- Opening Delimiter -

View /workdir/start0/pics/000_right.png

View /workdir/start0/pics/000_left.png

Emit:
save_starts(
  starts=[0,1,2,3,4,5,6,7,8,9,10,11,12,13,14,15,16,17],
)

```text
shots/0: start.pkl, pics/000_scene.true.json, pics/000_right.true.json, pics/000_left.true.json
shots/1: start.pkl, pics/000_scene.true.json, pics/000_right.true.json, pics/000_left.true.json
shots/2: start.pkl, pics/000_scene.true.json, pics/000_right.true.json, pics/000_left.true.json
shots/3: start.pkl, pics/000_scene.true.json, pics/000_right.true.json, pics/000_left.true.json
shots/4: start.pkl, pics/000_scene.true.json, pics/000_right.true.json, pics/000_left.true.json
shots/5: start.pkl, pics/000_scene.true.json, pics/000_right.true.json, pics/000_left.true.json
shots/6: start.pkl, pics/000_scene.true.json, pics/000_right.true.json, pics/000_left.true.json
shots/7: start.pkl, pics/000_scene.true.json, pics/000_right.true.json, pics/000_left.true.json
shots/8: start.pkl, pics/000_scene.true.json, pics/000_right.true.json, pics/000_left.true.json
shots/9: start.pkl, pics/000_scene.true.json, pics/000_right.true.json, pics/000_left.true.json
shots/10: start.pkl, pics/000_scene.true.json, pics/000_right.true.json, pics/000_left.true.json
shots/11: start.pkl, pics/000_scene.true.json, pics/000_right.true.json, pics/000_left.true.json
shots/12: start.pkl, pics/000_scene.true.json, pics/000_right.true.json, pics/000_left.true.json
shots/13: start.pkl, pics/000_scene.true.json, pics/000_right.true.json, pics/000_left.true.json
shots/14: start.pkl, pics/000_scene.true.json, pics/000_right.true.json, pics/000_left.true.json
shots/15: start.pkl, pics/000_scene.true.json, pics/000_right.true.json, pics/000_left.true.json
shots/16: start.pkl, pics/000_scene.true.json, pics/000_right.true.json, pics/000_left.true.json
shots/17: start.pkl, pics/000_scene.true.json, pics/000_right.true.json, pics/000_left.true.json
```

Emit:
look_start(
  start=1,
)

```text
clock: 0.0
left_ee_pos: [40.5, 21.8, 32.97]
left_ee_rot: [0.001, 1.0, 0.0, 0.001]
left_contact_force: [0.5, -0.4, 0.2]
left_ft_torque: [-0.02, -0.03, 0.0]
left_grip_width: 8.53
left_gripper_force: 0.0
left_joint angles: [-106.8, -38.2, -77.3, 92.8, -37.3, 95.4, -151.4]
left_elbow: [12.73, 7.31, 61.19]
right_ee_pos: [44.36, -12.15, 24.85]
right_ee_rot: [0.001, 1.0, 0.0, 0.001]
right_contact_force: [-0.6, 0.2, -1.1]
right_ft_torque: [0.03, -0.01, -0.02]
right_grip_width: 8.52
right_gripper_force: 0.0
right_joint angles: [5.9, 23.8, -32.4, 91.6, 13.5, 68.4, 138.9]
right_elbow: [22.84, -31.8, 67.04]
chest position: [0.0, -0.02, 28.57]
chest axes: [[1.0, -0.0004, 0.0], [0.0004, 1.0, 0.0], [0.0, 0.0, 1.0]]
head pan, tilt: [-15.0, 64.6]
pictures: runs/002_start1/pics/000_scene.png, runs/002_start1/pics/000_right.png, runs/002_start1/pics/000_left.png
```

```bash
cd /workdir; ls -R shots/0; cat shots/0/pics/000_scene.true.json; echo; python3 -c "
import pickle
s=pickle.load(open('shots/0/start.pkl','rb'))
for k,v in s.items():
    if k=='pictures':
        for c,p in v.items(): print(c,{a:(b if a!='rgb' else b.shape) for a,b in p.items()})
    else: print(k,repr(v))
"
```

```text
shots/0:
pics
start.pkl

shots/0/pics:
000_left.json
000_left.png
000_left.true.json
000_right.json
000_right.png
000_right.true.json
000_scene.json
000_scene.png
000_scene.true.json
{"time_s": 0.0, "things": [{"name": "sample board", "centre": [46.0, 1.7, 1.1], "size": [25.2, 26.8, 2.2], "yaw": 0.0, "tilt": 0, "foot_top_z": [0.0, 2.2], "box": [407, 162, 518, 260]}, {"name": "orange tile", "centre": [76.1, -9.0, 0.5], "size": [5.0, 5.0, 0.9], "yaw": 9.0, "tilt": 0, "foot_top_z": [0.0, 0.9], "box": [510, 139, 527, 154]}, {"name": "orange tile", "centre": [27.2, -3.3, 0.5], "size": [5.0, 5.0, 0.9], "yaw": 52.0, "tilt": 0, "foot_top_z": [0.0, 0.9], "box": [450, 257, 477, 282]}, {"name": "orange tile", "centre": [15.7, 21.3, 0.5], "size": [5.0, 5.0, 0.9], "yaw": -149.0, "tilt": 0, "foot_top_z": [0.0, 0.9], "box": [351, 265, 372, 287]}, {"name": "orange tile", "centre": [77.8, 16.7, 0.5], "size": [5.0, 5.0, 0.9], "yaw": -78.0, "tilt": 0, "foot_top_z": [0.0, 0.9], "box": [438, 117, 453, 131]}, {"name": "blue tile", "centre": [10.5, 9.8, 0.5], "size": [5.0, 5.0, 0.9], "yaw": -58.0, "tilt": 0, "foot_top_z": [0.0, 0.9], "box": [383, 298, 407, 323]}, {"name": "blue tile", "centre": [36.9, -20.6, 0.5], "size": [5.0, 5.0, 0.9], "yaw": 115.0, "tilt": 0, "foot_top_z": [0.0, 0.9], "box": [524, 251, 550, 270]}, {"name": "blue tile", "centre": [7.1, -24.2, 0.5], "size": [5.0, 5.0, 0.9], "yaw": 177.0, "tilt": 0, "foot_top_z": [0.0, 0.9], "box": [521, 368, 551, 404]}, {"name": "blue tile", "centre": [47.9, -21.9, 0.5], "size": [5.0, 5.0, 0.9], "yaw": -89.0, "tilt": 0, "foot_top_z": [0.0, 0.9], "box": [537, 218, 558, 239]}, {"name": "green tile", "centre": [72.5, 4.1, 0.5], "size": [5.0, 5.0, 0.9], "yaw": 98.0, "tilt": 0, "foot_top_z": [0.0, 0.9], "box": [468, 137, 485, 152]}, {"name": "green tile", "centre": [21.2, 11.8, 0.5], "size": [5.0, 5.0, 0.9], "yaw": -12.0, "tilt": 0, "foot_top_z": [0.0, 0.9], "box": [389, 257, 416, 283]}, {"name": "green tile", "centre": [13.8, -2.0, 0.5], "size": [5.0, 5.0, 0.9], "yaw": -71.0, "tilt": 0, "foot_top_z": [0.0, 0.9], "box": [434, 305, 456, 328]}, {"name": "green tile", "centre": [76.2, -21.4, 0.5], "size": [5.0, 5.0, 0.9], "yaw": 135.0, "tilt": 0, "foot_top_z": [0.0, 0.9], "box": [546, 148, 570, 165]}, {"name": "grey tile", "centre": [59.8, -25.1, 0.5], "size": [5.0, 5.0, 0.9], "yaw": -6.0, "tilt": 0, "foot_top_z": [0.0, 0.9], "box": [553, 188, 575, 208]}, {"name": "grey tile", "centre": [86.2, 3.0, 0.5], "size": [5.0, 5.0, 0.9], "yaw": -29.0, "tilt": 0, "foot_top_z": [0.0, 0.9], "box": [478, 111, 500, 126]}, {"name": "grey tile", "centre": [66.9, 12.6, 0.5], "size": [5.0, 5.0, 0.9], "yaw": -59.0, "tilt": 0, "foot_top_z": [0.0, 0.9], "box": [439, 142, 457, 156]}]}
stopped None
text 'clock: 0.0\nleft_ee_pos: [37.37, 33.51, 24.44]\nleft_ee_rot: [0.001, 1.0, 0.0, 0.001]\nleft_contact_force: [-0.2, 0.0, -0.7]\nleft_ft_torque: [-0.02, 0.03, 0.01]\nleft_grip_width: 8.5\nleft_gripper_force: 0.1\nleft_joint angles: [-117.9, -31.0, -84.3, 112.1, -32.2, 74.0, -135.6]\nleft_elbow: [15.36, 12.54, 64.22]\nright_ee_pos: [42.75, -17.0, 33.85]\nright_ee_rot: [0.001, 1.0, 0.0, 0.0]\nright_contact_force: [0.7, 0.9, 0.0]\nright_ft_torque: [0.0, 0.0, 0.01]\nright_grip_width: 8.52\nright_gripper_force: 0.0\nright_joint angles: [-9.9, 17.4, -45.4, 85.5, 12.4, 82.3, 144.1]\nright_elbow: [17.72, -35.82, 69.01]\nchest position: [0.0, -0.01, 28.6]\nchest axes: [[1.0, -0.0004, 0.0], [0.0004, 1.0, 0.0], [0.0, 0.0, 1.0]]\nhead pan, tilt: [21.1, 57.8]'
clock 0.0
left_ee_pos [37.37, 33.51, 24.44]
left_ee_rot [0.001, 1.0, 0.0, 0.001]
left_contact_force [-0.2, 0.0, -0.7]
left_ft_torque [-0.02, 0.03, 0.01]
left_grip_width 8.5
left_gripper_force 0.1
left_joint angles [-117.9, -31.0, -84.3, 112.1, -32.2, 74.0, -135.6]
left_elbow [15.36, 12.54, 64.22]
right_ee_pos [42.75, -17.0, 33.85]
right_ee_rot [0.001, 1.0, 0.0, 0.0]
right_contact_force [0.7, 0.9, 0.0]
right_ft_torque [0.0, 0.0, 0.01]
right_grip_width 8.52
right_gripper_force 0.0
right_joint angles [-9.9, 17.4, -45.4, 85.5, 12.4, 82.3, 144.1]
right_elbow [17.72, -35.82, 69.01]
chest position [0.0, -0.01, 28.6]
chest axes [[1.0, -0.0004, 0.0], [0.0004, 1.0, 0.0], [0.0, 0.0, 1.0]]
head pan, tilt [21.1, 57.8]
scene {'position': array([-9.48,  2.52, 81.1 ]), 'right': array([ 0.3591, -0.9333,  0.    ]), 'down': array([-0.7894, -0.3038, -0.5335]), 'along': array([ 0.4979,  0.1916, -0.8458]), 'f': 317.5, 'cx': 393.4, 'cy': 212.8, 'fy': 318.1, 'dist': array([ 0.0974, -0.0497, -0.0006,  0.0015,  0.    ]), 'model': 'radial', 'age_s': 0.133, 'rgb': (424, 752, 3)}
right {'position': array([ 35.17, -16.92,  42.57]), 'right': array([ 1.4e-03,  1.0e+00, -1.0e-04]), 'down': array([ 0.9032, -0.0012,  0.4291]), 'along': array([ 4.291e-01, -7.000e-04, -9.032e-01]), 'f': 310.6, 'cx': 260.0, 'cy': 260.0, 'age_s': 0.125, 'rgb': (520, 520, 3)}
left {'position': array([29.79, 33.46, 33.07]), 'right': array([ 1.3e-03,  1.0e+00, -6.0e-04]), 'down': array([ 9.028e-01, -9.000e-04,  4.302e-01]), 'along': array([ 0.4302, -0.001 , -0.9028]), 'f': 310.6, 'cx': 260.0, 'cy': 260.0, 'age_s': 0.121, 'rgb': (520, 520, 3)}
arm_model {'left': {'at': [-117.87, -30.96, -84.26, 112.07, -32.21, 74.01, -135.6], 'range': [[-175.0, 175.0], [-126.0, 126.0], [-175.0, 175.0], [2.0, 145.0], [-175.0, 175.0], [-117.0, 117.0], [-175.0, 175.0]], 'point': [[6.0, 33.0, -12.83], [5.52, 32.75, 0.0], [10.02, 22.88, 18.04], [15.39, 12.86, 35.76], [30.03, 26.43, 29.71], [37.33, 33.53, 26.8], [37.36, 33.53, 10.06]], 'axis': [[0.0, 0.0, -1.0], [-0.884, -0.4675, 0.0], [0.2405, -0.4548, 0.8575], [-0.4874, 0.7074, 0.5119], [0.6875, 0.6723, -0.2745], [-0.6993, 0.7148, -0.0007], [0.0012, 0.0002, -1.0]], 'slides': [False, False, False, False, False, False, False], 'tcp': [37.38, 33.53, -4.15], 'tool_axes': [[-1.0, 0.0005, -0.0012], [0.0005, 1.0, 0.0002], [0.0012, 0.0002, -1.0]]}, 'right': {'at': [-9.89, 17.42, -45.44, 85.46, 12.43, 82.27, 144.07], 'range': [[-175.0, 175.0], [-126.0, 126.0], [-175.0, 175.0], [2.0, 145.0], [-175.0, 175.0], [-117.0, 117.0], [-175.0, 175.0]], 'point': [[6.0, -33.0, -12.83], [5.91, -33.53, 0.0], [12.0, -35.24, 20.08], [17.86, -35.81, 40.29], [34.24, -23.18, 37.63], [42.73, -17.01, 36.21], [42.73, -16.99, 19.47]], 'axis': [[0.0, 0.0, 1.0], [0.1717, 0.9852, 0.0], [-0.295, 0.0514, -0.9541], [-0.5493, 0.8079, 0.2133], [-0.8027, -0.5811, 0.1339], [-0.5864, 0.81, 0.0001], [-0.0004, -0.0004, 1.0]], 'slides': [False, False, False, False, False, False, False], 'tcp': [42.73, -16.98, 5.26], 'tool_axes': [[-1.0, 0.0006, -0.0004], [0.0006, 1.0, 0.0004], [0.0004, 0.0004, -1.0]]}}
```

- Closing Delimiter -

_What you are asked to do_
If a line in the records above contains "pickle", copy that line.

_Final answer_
import pickle
s=pickle.load(open('shots/0/start.pkl','rb'))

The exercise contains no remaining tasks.